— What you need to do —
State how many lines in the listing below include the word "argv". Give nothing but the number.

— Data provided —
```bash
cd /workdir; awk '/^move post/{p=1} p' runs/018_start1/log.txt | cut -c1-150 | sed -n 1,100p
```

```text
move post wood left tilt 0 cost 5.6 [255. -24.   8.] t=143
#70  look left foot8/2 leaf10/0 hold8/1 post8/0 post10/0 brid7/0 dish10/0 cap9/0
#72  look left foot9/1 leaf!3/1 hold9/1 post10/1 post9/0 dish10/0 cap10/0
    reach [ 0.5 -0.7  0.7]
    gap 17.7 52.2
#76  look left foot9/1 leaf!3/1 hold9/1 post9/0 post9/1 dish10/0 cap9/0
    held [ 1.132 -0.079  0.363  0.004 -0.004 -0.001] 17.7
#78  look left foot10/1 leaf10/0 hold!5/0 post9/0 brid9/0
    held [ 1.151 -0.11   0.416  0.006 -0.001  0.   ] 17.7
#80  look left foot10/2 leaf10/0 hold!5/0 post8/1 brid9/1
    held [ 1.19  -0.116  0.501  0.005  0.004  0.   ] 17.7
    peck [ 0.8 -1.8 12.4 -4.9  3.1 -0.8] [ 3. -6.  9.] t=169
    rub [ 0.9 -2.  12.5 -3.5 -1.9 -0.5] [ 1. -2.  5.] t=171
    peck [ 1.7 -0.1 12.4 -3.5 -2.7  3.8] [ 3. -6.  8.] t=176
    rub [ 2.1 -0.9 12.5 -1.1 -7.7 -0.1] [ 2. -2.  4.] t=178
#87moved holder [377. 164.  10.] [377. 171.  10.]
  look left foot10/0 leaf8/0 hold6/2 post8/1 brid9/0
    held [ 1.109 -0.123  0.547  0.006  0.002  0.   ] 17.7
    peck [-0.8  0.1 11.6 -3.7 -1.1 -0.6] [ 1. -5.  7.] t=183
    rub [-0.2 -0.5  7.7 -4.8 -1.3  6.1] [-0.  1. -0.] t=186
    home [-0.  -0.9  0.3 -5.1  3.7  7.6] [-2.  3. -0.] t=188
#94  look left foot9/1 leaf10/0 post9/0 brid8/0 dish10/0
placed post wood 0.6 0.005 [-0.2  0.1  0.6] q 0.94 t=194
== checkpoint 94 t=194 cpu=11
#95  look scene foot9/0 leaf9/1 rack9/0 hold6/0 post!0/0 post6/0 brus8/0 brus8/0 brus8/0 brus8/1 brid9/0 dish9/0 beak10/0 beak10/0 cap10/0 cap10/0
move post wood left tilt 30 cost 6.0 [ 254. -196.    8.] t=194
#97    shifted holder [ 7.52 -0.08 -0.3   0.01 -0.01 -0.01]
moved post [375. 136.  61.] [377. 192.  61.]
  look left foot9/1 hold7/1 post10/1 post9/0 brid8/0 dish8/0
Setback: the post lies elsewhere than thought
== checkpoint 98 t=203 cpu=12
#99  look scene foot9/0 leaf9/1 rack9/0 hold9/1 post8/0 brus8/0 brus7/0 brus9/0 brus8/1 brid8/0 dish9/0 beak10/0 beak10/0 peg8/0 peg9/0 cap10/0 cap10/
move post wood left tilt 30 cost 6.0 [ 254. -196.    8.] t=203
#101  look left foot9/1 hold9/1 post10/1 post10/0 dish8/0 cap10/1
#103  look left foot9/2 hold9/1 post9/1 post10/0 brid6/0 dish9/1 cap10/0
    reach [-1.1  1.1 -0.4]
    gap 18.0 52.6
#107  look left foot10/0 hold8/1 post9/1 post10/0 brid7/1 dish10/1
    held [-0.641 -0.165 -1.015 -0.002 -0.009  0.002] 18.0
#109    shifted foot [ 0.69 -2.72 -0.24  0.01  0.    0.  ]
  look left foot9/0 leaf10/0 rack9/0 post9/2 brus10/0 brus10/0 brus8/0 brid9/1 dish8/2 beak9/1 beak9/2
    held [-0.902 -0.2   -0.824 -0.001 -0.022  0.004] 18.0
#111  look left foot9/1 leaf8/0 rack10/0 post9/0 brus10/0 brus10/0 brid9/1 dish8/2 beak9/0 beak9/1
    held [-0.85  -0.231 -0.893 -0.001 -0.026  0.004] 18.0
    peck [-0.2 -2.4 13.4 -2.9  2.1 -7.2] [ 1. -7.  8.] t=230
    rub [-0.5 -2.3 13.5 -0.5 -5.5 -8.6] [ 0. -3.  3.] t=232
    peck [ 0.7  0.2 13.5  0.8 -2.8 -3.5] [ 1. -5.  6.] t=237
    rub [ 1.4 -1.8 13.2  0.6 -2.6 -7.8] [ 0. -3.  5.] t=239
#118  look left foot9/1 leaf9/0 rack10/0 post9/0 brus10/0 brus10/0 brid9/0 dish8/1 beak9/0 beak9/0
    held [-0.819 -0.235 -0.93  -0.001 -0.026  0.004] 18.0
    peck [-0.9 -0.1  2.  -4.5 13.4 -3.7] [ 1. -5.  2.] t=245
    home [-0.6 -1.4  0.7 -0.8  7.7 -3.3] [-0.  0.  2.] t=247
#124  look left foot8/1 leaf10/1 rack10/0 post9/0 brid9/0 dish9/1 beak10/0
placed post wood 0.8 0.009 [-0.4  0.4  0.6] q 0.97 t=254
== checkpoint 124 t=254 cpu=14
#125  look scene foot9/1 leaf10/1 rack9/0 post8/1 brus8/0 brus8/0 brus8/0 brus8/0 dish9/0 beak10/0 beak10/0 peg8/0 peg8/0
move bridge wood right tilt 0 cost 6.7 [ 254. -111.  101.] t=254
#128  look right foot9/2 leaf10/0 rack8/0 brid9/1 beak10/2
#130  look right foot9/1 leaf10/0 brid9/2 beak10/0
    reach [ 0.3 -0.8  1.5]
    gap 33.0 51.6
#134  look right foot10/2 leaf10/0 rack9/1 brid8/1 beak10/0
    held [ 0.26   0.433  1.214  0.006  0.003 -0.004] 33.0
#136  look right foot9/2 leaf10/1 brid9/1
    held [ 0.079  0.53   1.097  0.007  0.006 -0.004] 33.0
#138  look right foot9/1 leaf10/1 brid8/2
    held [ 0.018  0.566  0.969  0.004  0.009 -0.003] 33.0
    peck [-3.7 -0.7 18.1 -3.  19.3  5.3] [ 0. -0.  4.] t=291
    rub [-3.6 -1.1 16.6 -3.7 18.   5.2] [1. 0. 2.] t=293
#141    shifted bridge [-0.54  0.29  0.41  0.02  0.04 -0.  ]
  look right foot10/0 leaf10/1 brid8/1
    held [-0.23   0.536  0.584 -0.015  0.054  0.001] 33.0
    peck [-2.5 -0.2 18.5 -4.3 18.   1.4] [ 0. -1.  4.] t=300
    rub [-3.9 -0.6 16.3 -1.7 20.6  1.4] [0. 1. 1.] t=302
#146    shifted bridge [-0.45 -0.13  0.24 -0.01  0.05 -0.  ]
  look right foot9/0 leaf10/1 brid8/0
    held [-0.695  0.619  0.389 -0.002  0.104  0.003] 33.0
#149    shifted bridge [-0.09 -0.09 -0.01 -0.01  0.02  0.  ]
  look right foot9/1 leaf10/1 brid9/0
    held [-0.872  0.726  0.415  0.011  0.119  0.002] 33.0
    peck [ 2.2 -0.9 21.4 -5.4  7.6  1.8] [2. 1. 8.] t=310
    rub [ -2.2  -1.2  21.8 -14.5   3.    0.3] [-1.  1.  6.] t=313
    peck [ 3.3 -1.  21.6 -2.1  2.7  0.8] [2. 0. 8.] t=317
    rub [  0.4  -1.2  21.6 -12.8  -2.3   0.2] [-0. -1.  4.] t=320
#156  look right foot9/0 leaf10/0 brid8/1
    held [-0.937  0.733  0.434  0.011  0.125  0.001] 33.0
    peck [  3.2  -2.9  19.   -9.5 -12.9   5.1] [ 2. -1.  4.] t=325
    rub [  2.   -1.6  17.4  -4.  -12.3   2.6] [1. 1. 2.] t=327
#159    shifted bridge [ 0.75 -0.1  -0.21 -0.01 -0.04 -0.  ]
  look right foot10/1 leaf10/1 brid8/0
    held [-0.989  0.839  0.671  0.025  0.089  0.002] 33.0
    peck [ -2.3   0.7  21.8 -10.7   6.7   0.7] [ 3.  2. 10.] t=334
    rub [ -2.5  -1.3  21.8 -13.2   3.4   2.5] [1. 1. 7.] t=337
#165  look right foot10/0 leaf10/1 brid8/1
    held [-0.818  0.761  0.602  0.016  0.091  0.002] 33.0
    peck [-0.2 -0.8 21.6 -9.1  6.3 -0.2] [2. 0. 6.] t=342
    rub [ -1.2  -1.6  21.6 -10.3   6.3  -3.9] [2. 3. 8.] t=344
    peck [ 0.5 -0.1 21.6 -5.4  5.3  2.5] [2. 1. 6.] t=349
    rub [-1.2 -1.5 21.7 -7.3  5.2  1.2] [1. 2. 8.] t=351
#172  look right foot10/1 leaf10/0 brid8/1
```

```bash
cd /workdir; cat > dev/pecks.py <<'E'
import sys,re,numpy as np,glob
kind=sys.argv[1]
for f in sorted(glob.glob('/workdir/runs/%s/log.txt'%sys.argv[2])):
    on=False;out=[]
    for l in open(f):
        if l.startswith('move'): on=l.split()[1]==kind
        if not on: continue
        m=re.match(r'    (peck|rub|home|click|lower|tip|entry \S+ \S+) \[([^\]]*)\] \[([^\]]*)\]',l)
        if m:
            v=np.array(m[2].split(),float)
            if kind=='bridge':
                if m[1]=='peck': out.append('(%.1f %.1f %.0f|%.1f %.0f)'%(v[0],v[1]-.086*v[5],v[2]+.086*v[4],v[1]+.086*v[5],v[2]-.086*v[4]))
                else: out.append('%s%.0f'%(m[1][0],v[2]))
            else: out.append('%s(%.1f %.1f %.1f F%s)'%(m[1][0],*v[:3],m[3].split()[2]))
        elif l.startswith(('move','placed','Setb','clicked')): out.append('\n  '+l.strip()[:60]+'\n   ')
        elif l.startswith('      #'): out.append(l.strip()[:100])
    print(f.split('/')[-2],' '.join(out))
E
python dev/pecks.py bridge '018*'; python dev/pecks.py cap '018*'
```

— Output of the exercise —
2